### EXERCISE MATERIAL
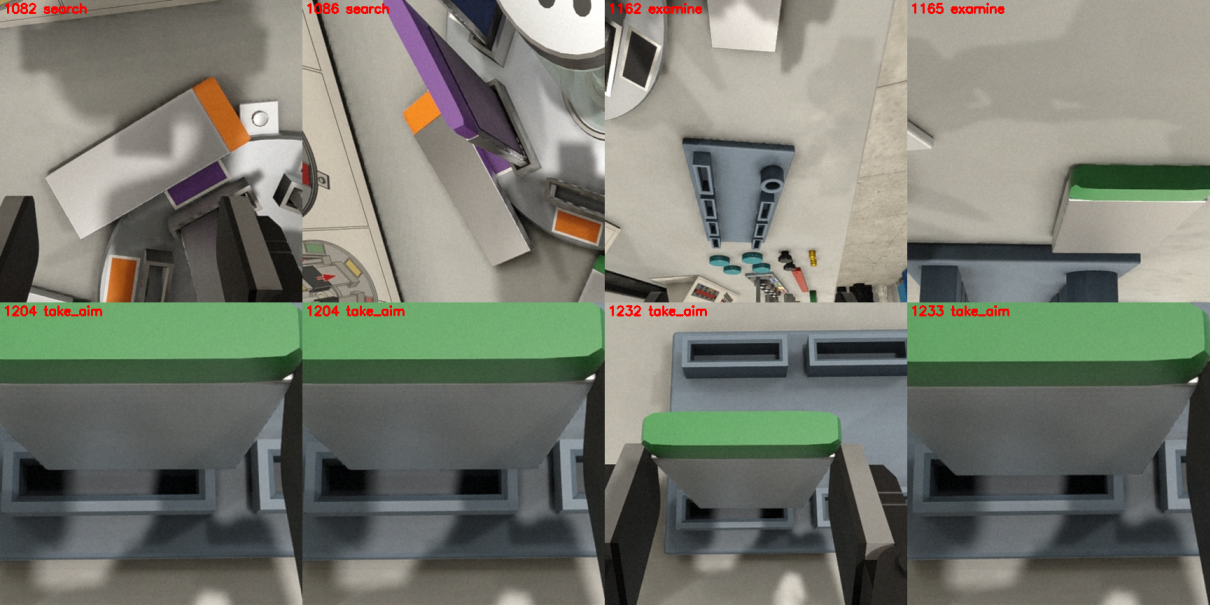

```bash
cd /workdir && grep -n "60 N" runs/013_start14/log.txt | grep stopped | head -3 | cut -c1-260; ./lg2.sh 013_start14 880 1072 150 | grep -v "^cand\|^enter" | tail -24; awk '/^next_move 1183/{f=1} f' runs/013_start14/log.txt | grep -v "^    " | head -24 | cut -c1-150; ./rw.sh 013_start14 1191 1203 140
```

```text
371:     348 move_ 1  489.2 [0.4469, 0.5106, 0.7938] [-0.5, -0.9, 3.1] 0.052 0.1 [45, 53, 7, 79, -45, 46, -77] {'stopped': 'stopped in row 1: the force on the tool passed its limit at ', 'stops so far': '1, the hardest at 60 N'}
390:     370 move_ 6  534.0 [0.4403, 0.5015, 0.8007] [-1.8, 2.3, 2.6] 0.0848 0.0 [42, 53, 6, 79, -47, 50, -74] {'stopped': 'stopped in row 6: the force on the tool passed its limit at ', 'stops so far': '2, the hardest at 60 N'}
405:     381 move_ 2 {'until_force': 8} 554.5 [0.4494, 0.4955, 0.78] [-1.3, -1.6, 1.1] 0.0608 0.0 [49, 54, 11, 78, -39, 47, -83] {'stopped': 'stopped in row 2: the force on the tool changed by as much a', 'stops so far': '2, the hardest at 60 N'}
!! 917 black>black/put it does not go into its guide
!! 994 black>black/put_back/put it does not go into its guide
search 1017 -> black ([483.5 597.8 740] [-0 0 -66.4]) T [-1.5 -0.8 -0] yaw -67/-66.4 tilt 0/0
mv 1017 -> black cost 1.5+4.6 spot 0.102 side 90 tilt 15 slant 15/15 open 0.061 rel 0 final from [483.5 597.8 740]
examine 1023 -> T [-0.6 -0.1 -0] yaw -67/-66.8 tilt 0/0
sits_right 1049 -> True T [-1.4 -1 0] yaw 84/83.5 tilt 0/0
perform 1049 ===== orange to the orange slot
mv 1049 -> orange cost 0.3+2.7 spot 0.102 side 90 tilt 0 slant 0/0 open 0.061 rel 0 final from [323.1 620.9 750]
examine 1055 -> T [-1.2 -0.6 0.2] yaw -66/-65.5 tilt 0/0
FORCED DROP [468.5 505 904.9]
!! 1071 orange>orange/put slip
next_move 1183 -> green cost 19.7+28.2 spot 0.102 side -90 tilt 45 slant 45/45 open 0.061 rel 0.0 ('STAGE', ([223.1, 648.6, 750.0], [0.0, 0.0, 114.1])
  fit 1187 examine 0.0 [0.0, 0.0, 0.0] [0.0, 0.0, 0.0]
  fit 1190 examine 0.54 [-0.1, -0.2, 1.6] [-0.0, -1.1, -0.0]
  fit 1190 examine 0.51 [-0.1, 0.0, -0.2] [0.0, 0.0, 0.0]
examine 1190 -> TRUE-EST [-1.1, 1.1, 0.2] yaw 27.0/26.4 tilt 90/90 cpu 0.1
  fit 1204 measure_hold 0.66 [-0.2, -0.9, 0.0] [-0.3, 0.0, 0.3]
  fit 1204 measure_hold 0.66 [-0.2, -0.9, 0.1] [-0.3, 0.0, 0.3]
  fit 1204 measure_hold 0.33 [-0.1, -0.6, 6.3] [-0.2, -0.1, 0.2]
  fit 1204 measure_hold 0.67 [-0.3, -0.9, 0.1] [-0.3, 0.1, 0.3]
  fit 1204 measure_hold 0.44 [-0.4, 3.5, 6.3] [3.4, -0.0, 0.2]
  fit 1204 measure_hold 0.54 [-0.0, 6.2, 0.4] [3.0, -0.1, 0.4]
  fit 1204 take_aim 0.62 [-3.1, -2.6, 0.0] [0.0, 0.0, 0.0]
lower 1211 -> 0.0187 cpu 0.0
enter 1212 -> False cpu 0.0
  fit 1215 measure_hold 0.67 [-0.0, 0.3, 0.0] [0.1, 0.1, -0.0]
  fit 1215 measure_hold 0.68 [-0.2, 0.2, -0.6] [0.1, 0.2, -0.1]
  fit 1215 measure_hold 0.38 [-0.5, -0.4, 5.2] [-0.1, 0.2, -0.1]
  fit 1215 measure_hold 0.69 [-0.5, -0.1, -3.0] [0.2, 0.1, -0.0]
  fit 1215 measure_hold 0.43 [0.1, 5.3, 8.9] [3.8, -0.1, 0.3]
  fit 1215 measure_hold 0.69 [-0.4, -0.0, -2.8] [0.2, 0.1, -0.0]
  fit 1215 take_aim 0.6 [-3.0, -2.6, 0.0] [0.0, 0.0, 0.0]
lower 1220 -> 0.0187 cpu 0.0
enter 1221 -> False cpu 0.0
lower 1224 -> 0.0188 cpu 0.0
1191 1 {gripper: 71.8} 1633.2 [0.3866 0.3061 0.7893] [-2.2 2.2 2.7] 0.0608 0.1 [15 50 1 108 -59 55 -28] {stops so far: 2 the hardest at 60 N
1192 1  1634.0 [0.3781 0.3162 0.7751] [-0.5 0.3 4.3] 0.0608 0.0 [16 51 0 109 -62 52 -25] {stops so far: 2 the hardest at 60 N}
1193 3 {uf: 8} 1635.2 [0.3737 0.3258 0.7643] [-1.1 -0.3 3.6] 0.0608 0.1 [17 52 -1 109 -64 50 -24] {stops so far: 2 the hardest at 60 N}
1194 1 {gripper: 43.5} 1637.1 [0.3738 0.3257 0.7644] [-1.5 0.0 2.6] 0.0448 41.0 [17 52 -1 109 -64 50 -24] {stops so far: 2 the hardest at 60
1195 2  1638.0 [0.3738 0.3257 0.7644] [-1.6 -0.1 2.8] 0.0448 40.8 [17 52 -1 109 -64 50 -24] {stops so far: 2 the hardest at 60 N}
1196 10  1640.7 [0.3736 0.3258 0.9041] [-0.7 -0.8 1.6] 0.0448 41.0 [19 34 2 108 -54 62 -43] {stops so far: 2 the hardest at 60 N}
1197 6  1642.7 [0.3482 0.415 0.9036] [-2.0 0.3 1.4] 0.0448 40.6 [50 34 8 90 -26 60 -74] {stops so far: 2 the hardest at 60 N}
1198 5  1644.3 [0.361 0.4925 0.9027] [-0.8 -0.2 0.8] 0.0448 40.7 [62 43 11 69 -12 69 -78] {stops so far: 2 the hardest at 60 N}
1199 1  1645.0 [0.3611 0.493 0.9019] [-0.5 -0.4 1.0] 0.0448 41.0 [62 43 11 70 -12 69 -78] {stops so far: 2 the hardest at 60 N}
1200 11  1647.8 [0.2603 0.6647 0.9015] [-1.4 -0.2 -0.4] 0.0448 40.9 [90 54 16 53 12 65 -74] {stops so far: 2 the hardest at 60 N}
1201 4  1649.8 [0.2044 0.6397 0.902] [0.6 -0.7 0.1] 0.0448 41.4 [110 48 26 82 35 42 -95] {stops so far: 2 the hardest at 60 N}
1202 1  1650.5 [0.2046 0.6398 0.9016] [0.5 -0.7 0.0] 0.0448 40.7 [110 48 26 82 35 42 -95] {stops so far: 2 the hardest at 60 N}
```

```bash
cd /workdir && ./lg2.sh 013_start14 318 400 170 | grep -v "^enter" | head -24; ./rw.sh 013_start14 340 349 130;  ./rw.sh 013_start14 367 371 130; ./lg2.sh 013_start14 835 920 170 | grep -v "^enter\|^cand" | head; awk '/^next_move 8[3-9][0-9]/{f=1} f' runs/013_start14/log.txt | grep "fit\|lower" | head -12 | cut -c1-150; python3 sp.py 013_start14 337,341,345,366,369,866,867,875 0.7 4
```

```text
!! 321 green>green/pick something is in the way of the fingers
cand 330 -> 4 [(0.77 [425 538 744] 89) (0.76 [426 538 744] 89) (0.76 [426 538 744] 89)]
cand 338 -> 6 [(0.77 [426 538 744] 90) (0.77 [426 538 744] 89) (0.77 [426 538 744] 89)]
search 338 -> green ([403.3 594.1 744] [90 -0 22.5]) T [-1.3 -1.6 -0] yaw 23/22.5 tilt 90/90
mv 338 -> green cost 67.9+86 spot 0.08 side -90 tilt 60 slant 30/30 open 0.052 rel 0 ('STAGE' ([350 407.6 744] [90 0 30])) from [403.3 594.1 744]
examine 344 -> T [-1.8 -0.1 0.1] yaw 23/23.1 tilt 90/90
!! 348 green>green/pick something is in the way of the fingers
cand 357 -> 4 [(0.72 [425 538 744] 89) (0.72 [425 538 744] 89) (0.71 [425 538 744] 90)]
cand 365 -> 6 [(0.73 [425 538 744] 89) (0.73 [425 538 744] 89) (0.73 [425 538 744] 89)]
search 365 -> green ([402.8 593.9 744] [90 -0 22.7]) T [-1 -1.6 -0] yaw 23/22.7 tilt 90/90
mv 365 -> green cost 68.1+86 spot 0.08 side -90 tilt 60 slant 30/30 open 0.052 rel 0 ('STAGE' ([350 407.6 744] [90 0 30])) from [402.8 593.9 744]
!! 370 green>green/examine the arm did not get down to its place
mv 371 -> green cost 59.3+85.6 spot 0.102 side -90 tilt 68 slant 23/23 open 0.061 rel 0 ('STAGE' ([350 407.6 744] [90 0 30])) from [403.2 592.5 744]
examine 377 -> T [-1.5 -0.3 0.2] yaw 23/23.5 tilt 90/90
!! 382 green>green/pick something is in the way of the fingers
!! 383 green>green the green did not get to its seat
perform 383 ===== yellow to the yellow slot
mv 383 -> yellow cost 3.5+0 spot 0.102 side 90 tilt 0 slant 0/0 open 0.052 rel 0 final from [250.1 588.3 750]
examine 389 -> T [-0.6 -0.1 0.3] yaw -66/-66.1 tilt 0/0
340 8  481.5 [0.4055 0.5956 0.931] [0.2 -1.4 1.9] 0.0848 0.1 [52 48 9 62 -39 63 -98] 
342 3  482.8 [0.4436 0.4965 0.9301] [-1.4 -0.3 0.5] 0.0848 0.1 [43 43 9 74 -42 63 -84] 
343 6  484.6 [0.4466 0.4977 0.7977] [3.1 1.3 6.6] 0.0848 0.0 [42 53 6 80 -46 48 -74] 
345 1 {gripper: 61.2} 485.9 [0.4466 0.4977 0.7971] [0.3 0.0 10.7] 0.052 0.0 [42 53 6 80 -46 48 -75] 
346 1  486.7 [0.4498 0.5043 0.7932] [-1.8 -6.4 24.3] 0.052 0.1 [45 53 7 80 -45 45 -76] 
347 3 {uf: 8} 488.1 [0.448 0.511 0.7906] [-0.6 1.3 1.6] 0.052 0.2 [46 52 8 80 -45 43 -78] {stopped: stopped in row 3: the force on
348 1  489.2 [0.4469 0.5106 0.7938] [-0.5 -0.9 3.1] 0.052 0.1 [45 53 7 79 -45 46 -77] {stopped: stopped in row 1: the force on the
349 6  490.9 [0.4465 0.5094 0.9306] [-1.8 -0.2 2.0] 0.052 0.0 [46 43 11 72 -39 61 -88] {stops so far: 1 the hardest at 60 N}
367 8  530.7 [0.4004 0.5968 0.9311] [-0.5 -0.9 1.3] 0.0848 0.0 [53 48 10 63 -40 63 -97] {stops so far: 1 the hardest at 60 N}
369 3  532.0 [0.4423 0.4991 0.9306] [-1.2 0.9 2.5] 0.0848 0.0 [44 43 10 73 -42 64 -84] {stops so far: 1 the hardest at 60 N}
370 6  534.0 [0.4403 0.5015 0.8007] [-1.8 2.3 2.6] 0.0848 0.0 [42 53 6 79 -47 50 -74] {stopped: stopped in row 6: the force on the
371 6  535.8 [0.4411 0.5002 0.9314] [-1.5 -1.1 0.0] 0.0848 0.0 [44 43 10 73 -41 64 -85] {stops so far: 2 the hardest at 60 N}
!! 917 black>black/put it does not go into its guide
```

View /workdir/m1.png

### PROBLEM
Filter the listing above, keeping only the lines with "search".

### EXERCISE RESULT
search 1017 -> black ([483.5 597.8 740] [-0 0 -66.4]) T [-1.5 -0.8 -0] yaw -67/-66.4 tilt 0/0
search 338 -> green ([403.3 594.1 744] [90 -0 22.5]) T [-1.3 -1.6 -0] yaw 23/22.5 tilt 90/90
search 365 -> green ([402.8 593.9 744] [90 -0 22.7]) T [-1 -1.6 -0] yaw 23/22.7 tilt 90/90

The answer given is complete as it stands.